Expert assesses Brazil’s embargo on new medical schools until 2023

Created in 2013 in an effort to democratize access to healthcare, Brazil’s Mais Médicos Program included a series of measures towards achieving this goal. One of the most notorious was bringing in foreign doctors to settle in the country. A lesser known initiative was its regulation of new medical schools. Later on, this was transformed into a five-year embargo – from 2018 until 2023 – so as to “review and equalize” the availability of doctors, which is extremely uneven across Brazil.

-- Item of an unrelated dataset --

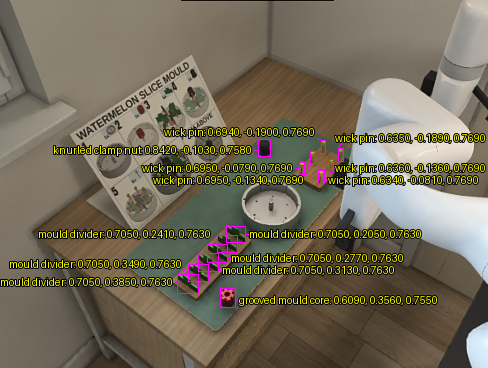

The practical result of this equation, however, was not an equal number of doctors in each Brazilian state. According to recent data from Brazil’s National Association of Private Universities (Associação Nacional das Universidades Particulares/ANUP), there are at least 180 lawsuits in progress by educational institutions seeking authorization to establish medical schools in Brazil.

To lawyer Ana Claudia Rodrigues – an associate at Barcellos Tucunduva Advogados who specializes in Educational Law and Management – the embargo is legal, “since it is the result of a provision in the Mais Médicos Law” – but she is also critical of its effectiveness and of the interests that may be behind it.

"In my view, the issue here is bigger and goes through aspects related to convenience and purpose. After almost 10 years, what we see is that this intention has not materialised."

Ana Claudia also states that there is no similar measure prohibiting the new courses in any other field of knowledge. "There is nothing similar in Brazil."

The Brazilian Federal Medicine Council (Conselho Federal de Medicina/CFM) has long lobbied against the “unbridled” establishment of medical schools. This idea has found support because of the poor quality of these new schools, and because many of them are concentrated in regions that already have many more doctors per thousand inhabitants – as is the case of the Brazilian Southeast.

“To begin with, the current system that authorizes new medical schools does not include standards of quality. Moreover, restricting new vacancies does not guarantee that only excellent schools are authorized, in the same way that restricting authorization to regions where there are fewer doctors does not guarantee that students trained in that region will remain there," she concludes.